Commonplace


Just Teach One

Vampires, Body Horror, Food, and Mrs. Personne

Lisa West
Drake University

I taught “The Black Vampyre” in a senior capstone seminar on “More Witches”; the capstone consisted primarily of seniors who had taken my “Salem Witch Trials” class and wanted to spend more time on “witches,” witchcraft, and accusations of witchcraft in more contemporary contexts. This was the only pre-1830 text we read and the only one on vampires rather than witches.  Other texts included two young adult novels (A Break with Charity and These Witches Don’t Burn), Chilling Adventures of Sabrina and other Sabrina adaptations, and some critical texts on affect and new materialism, including work by Stacy Alaimo and Jane Bennett.

The initial response by most was how the text exposed their association of vampires with whiteness. They felt that the cultural association of vampires was profoundly connected with whiteness – and not only with whiteness but with a particularly eerie or nonhuman sort of whiteness (lack of blood, undead, etc.).  As a result, they were fascinated by the intent to write about a “black” vampire and the possibility of using the vampire motif as a way to criticize slavery and/or racial categorizations.
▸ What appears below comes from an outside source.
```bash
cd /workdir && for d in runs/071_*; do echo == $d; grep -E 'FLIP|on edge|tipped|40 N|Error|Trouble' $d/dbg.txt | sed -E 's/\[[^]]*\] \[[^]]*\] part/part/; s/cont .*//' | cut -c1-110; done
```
One student commented how the early pages seem a checklist of what they consider vampire traits – “grace and agility,” an iris of “flame colour,” connection with moonlight, a sort of lack of affect (16) – but combined with a body whose blackness is stressed, from the “jet black”  limbs to the “dead black” complexion or the use of “ebony” as an epithet.  Students felt the opening pages showed potential for a radical rethinking of otherness in slavery, with the childlike but superhuman body (which the reader does not yet understand to be a vampire) contrasted with the dumbfounded Personne who cannot believe his acts of violence fail to make the other disappear – or even reveal itself as “human.”  (Students also felt that the text did not fulfill the possibilities of linking slavery to vampirism and were confused about the ultimate message – if any – about slavery, slave revolt, racial politics, or related issues.)

Perhaps the most interesting conversations revolved around Mrs. Personne.  As the only female character, she stood out, especially since we had been reading about witches, which tend to place women in the center of discussion.  We had a lot of discussion about her role (peripheral or central?).  Students noted her appetite – and that the text did not judge her for her turning with glee to her husbands’ graves after becoming a vampire NOR for having had multiple husbands (another form of metaphoric vampirism – either in her multiple marriages or the deaths of multiple partners?) prior to her transformation.  Appetite and consent were constant issues.  What was she forced to do and what did she want to do according to the narrative? One student pointed out that the descriptions of her husband and child as food are presented from her point of view – whether because as a woman her framework was entirely domestic or because she herself always had an appetite. The narrator enters her world when it comments how (“poor woman!”) her “husband had been… served up like a broiled and peppered chicken” and her son “precociously sucked, like an unripe orange” (19).  (I am reminded of Ichabod Crane here.).  The domestic connection with Mrs. Personne continues: she is the one who seizes the restorative potion, which in her hands  becomes a drink or cordial in a “phial” that she stealthily places in her “ridicule”  or handbag (37), whereas the concoction in the goblet held by the vampire himself in the graveyard was blood-water-dirt combined, something foreign and mysterious and far from domestic.  The potions, references to food, etc. linked with class reading on Alaimo’s trans-corporeality and a sense of the way bodies and environments leak into each other. They also led us to other moments of “body horror,” and the way certain moments are pleasurably horrific, like the description of Personne’s body as “one continual sore and blister” (18), whereas others are uncomfortably violent (like the initial scene and the massacre near the end). And all these are contrasted with the lack of graphic encounters with violence on slave bodies. 

Another student felt that Zembo was the central character and seems to have a connection to the narrative voice.  Students saw Zembo as a betrayer, telling the army how to kill the vampires after, as one student noted, the vampires had accepted him as one of them.  Zembo also creates or recreates the colonial white family – with himself at the center – which seems to erase the events as easily as the potions do. There is more to do with his role and the notion of dual allegiance, loyalty, etc.  Lastly, I should note that my students found the text hilarious at moments – especially the body horror and food moments.  While they could grasp the significance of questions of blackness, colonial presence, and power, they were more drawn to the absurd – and were interested in figuring out tone.  Was this supposed to be funny? they often asked.  They also queried each other about certain passages that they thought were intended to be funny – or to have clever allusions – that they could not discern. Their interest in tone generated engaged discussion and careful reading.

I definitely would be interested in teaching this text again – but in a different context.  I think the text would work well with texts like Edgar Huntly where I feel sometimes I have to nudge my students not to read narrative at face value – or with “The Legend of Sleepy Hollow.” I also think the text could be powerful to teach with the Makandal account from Just Teach One and with other texts that represent slavery and especially revolt or dissent.